My grocery store has them, Target has them and Home Depot has them. Of all the places I shop on a regular basis, those are the only three that have them.
Poking around on the internet, I see that cash registers (mechanical) have been around for well over a hundred years. Electronic ones have been used for 60 or 70 years with laser scanners showing up about 40 years ago. Self checkouts have been here for, what, 10 years?
I think it’s fair that they’re still going through some growing pains, especially since there aren’t that many of them.
Wiki says there’s somewhere in the area of 250,000 self checkouts, but there’s millions of merchants.

Give it time.
And to answer the question, I’d say it stops being new when a store (especially a big box/large store) puts them in and you don’t think anything of it because ‘everyone has them’.

I went to a different grocery yesterday and didn’t have any problems scanning and checking out.

Maybe my regular store has set the scale more sensitive because of theft? They may feel the false errors are a minor inconvenience to protect the store?

Someone mentioned tv dinners in this thread. They can be tricky to scan without error. Probably because they are bagged standing up on their end. The scale sees the weight along that narrow edge.

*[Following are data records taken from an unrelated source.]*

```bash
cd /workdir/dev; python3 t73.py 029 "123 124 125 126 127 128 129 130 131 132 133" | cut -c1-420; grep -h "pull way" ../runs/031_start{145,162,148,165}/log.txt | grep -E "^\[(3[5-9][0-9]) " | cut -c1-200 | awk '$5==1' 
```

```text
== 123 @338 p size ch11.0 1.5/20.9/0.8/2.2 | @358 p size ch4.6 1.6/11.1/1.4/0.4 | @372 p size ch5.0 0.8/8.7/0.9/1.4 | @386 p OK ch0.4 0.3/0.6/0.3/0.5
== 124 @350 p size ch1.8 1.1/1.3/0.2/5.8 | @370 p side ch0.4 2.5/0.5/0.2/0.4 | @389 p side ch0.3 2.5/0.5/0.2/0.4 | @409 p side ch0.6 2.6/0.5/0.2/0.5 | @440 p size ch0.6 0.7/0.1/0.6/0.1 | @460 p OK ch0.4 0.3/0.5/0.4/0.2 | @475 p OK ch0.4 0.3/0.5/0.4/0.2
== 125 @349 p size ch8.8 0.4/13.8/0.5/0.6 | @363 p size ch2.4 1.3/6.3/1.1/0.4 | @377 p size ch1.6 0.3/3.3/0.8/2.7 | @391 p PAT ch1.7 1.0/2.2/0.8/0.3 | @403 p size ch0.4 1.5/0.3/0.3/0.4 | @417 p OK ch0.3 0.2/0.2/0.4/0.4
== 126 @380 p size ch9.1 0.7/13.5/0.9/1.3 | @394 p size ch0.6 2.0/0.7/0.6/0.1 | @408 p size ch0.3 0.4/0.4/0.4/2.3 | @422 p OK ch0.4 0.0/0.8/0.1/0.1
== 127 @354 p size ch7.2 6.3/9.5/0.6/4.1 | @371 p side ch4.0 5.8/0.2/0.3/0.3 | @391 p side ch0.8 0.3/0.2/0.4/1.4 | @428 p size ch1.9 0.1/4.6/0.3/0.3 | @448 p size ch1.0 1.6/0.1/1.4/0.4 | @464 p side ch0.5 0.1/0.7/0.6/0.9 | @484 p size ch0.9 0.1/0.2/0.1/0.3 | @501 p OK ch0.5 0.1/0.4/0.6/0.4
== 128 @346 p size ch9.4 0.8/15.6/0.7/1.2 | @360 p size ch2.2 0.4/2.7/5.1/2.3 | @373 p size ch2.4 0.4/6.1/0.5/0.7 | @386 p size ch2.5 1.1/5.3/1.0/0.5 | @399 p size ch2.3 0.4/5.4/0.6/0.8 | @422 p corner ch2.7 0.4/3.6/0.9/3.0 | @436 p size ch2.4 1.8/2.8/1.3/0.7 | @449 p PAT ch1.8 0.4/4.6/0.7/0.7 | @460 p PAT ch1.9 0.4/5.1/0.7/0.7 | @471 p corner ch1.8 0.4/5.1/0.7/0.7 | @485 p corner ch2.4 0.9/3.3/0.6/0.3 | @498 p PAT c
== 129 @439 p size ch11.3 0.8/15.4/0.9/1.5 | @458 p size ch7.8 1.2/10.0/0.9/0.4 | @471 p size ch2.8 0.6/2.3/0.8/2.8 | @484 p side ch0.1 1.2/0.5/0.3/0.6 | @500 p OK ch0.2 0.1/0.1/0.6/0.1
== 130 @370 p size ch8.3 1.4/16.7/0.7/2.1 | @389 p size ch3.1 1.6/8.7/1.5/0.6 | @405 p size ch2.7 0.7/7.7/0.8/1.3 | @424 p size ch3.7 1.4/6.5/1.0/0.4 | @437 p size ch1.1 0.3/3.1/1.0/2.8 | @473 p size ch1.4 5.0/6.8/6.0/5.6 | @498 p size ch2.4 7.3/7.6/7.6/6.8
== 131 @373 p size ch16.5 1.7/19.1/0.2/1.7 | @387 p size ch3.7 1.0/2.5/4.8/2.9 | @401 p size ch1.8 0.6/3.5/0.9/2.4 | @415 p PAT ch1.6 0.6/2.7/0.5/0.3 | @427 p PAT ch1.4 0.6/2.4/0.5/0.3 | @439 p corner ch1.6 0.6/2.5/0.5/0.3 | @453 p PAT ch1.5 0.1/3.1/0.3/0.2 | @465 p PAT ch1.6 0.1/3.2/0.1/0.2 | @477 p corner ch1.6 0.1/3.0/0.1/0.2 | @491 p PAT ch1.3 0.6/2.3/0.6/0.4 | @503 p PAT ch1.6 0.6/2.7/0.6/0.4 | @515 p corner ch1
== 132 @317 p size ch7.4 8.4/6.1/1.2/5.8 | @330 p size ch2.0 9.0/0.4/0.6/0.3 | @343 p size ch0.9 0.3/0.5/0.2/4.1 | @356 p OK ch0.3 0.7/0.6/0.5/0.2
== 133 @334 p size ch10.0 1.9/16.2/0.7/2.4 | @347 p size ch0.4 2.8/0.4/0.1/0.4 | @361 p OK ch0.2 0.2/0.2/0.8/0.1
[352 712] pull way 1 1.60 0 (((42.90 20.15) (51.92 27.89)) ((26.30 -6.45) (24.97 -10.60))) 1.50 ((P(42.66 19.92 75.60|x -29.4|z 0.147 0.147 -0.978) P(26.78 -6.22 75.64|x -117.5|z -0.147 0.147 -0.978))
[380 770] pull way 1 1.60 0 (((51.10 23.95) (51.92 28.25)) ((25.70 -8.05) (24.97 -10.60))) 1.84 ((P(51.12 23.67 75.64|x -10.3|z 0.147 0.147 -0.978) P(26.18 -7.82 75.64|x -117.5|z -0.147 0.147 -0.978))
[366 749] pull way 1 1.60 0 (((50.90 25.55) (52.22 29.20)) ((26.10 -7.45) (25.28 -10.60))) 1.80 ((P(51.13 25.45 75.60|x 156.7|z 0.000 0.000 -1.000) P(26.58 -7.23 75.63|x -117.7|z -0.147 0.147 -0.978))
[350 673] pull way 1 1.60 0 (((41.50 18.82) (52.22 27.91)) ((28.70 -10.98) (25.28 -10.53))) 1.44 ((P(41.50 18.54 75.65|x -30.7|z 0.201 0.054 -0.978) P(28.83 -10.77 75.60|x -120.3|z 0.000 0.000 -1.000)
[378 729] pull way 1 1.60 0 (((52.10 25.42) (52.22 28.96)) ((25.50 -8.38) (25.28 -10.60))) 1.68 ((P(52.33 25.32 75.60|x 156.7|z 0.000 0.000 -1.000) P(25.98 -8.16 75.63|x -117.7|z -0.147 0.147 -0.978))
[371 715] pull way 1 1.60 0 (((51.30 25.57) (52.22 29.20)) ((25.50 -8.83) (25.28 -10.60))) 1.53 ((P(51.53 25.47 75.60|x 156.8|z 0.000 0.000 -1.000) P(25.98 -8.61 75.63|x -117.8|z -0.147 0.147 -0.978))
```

Unfortunately I have to buy a lot of healthy choice dinners & lean cuisine for my mom. I’m going to start using the full service checkout when I have a cart full of them.

That’s not how scales work. You can put an object on it any which way it will always give the same readout.
The poster that mentioned the TV Dinners was saying that they can be difficult because they fall over in the bag which makes it harder to put the next thing in.

I dunno what’s up then.

But scanning 15 tv dinners is a pain. I get a lot of errors. They do fall over in the bag and require adjustment as it’s filled.

I try to stock up on Lean Cuisine when it’s on sale. My mom loves them.

Cashier/assistant trying to herd customers into the self-checkout area: “Would you like to try the self-checkout?”

Me: “Only if you do all the work.”

C/A: “OK.”

Problem solved. I don’t have to lift a finger. It’s almost like the store created a new & novel way to check out: An experienced clerk. What will they invent next?